Deutlich mehr Fälle für die Psychiatrie

Kassel. In Stadt und Landkreis Kassel gibt es immer mehr Menschen, die in eine akute Krisensituation geraten. Weil sie sich selbst oder andere gefährden, werden sie per richterlichem Beschluss in der Psychiatrie untergebracht.

Nach Angaben von Matthias Grund, Sprecher des Amtsgerichts Kassel, steigen die Fallzahlen seit zwei Jahren. 2010 gab es auf Grundlage des Hessischen Freiheitsentziehungsgesetzes 634 Einweisungen, 2011 waren es 741 vorläufige Unterbringungen und im vergangenen Jahr 865 Fälle.

Diese steigende Tendenz deckt sich mit den Erfahrungen des Gesundheitsamts.

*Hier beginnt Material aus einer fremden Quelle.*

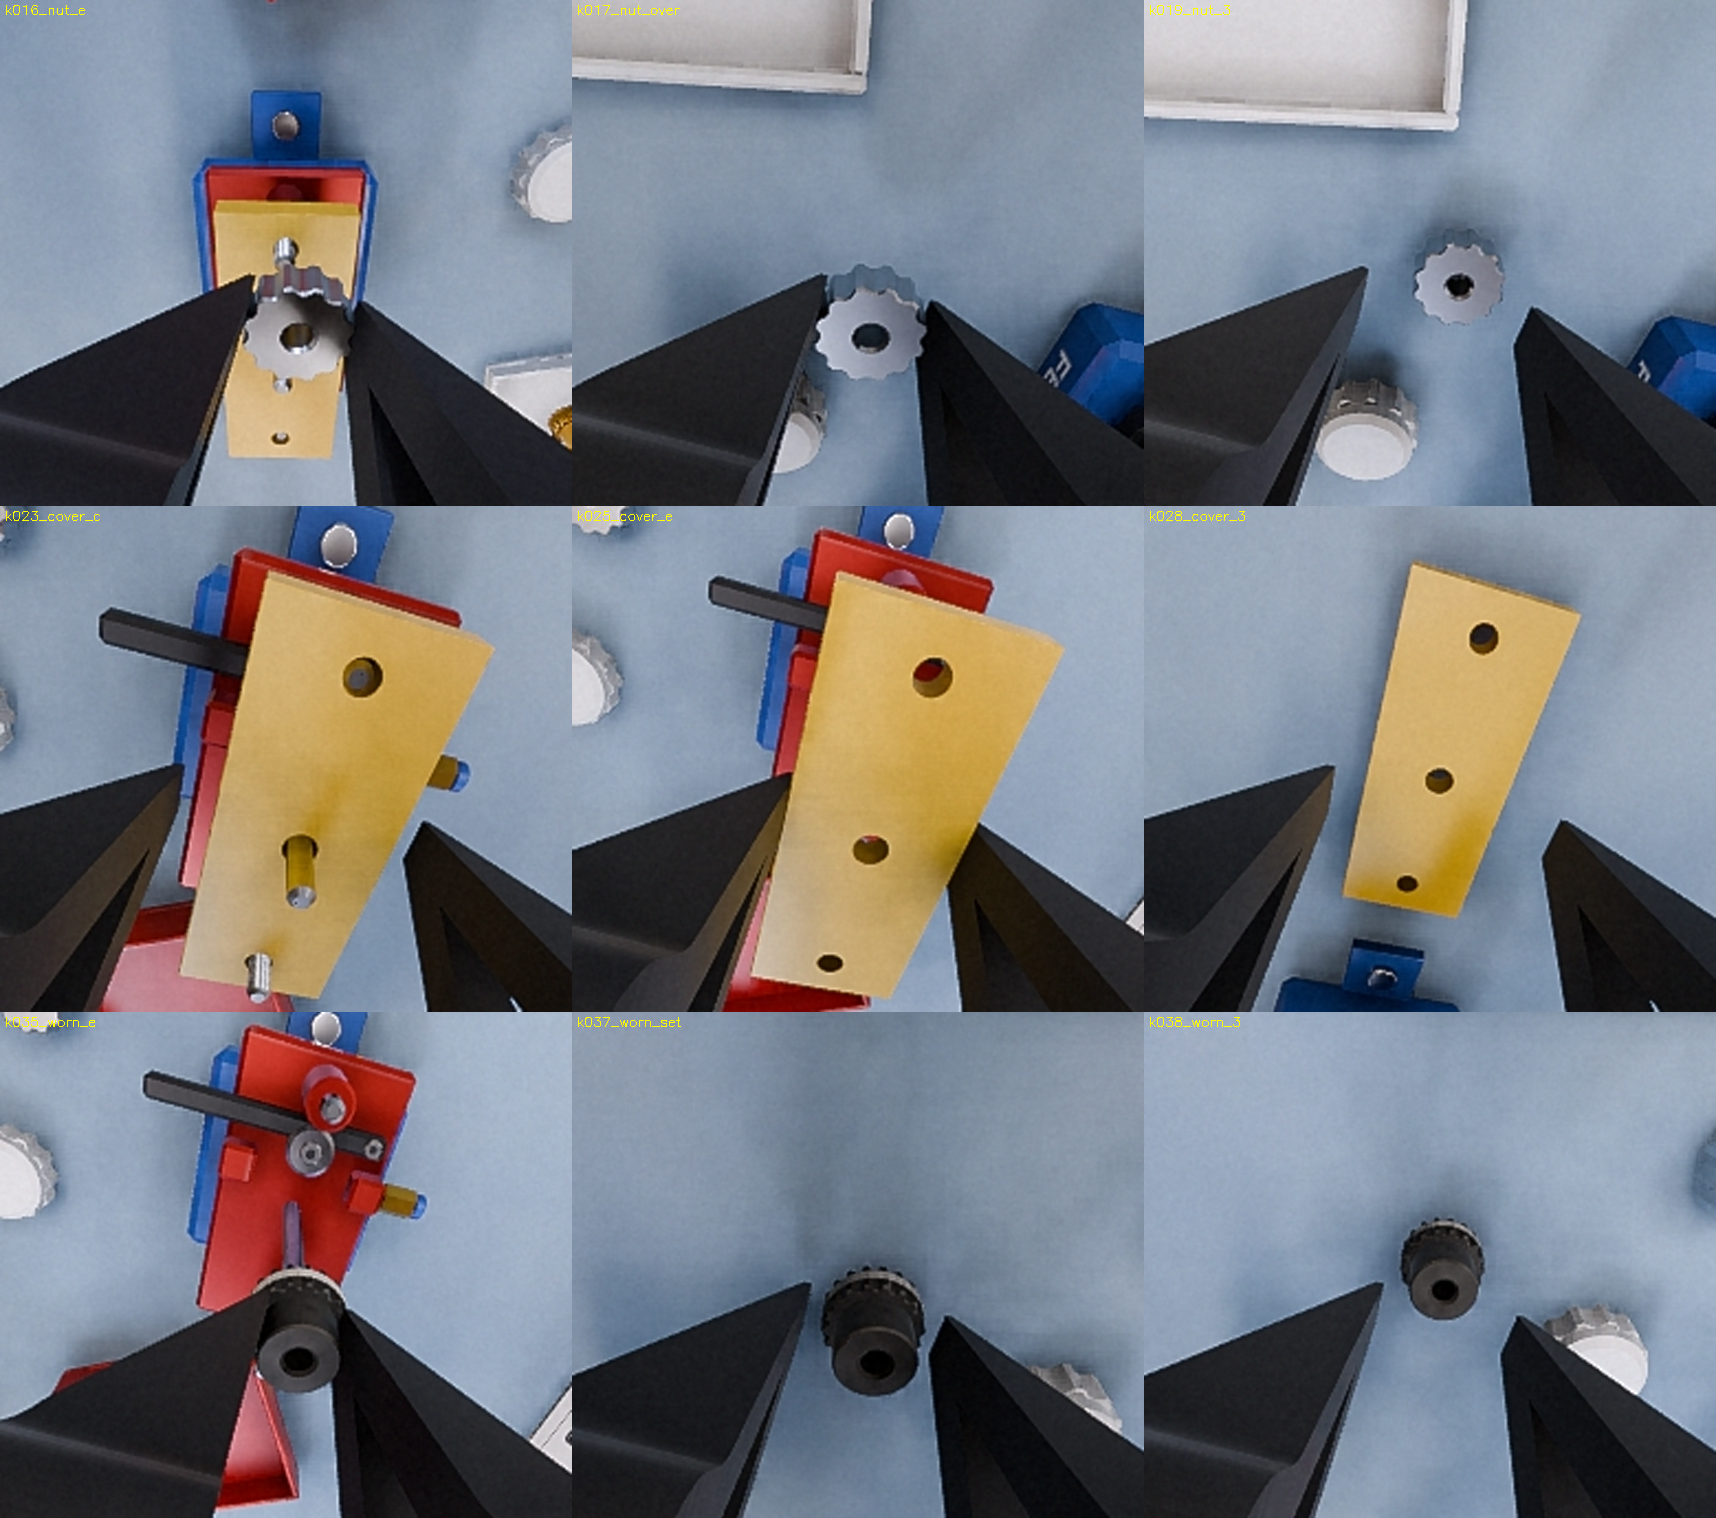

Die Zahl der absoluten Notfälle steigt kontinuierlich. Im Jahr 2010 gab es 550 Kriseneinsätze in Stadt und Kreis, 2011 waren es bereits 650 und im Vorjahr gar 686 Fälle. Viele psychisch Kranke, depressive Menschen mit Antriebsstörungen und Suchtkranke, die zum Teil schwere körperliche Erkrankungen hätten, gehörten zu den Betroffenen, sagt Dr. Peter Reinhold-Hildenhagen, Abteilungsleiter beim Sozialpsychiatrischen Dienst.

Die Ärzte und Sozialarbeiter, die im Gesundheitsamt für die Kriseneinsätze zuständig sind, würden von besorgten Nachbarn, Kollegen, Angehörigen und behandelnden Ärzten alarmiert. Reinhold-Hildenhagen weist darauf hin, dass auch eine ambulante Behandlung Folge eines Kriseneinsatzes sein könne. „Die Unterbringung in der Psychiatrie ist die allerletzte Lösung.“

Warum die Fallzahlen so stark steigen, darauf hat der Arzt keine eindeutige Antwort. „Vielleicht guckt das Umfeld heutzutage genauer hin.“ Fest stehe aber, dass durch den demografischen Wandel die Fälle der Altersdemenz zunehmen würden, sagt Reinhold-Hildenhagen. Wenn zum Beispiel ein alter Mensch dreimal hintereinander nachts in der Stadt mit einem Rollator herumirre, dann schalte die Polizei das Gesundheitsamt ein.